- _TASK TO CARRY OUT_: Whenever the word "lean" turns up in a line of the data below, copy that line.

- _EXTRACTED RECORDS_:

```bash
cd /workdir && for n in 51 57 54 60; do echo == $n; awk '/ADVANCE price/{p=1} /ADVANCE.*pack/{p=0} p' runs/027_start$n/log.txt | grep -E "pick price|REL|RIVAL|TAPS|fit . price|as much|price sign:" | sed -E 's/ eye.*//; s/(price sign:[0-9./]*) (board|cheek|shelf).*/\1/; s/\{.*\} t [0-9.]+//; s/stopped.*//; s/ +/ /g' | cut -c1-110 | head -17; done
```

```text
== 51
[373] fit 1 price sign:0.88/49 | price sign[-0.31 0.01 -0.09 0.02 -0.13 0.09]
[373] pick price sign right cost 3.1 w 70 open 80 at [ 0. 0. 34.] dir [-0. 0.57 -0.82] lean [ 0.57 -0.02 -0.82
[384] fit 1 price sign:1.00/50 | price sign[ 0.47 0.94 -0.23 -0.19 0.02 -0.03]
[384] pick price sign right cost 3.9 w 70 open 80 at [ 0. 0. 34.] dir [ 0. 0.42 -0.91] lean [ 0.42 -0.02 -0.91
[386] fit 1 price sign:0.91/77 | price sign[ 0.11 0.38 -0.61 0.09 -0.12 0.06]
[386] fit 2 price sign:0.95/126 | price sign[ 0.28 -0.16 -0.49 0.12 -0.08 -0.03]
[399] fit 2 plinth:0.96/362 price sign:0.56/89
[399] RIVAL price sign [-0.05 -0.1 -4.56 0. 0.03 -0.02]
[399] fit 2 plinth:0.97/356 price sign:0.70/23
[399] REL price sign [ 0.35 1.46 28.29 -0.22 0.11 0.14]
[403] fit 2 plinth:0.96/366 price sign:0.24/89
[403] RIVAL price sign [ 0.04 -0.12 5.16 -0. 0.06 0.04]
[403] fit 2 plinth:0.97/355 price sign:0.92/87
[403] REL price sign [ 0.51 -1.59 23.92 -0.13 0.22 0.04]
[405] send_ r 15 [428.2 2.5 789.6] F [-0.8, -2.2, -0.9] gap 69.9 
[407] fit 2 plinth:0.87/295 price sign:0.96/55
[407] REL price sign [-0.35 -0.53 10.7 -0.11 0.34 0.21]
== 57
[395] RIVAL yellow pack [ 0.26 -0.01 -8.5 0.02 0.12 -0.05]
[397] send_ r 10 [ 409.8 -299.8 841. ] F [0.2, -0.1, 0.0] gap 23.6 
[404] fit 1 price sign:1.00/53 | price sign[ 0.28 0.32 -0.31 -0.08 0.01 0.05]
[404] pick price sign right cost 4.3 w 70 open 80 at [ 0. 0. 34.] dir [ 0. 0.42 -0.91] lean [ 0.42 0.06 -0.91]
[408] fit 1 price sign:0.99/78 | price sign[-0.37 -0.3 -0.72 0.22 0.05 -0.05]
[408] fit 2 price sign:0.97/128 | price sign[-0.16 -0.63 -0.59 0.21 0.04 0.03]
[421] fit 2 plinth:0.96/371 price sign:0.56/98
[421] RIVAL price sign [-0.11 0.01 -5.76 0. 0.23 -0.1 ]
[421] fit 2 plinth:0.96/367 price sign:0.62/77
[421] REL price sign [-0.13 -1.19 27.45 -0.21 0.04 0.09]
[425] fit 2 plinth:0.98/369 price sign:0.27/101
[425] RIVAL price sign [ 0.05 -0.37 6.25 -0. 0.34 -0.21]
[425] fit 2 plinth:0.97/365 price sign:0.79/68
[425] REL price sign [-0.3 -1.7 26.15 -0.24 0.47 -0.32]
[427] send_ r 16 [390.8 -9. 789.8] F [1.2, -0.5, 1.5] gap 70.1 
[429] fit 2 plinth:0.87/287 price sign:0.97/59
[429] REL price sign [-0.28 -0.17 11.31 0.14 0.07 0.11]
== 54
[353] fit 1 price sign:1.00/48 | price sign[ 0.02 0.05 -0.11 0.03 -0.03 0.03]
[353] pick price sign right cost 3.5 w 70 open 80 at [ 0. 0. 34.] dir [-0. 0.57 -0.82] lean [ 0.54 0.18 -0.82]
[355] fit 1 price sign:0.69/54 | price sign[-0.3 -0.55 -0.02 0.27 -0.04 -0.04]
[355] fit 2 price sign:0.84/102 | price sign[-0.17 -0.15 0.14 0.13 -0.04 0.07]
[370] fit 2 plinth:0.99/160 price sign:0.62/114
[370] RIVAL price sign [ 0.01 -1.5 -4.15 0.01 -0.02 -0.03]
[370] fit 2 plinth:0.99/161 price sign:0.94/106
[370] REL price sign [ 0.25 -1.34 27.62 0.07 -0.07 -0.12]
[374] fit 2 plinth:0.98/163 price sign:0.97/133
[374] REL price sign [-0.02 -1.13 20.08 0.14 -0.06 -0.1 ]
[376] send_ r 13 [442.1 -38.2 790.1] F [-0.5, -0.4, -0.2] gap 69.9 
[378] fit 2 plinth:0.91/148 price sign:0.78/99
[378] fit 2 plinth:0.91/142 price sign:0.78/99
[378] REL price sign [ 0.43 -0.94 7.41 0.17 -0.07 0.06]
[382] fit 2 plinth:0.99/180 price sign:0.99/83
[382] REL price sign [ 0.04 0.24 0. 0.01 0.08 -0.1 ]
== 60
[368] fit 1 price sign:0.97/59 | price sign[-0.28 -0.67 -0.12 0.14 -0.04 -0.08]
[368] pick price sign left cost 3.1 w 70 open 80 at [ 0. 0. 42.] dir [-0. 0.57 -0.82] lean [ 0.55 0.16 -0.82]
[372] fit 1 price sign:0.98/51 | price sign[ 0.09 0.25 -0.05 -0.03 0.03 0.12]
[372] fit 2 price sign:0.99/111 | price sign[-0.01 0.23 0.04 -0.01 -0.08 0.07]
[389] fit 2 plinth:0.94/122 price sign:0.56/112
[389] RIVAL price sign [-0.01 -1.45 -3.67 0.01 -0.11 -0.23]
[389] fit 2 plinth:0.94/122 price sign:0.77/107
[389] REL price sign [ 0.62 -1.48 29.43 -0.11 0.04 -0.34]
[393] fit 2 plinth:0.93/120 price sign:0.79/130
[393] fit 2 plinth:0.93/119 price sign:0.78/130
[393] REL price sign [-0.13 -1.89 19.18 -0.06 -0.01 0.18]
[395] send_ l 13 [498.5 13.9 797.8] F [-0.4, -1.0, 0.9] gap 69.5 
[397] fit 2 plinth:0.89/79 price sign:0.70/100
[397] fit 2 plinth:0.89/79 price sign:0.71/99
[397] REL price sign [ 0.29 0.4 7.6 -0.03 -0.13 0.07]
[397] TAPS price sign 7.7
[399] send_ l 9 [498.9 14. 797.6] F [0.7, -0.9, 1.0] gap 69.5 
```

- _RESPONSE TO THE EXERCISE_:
[373] pick price sign right cost 3.1 w 70 open 80 at [ 0. 0. 34.] dir [-0. 0.57 -0.82] lean [ 0.57 -0.02 -0.82
[384] pick price sign right cost 3.9 w 70 open 80 at [ 0. 0. 34.] dir [ 0. 0.42 -0.91] lean [ 0.42 -0.02 -0.91
[404] pick price sign right cost 4.3 w 70 open 80 at [ 0. 0. 34.] dir [ 0. 0.42 -0.91] lean [ 0.42 0.06 -0.91]
[353] pick price sign right cost 3.5 w 70 open 80 at [ 0. 0. 34.] dir [-0. 0.57 -0.82] lean [ 0.54 0.18 -0.82]
[368] pick price sign left cost 3.1 w 70 open 80 at [ 0. 0. 42.] dir [-0. 0.57 -0.82] lean [ 0.55 0.16 -0.82]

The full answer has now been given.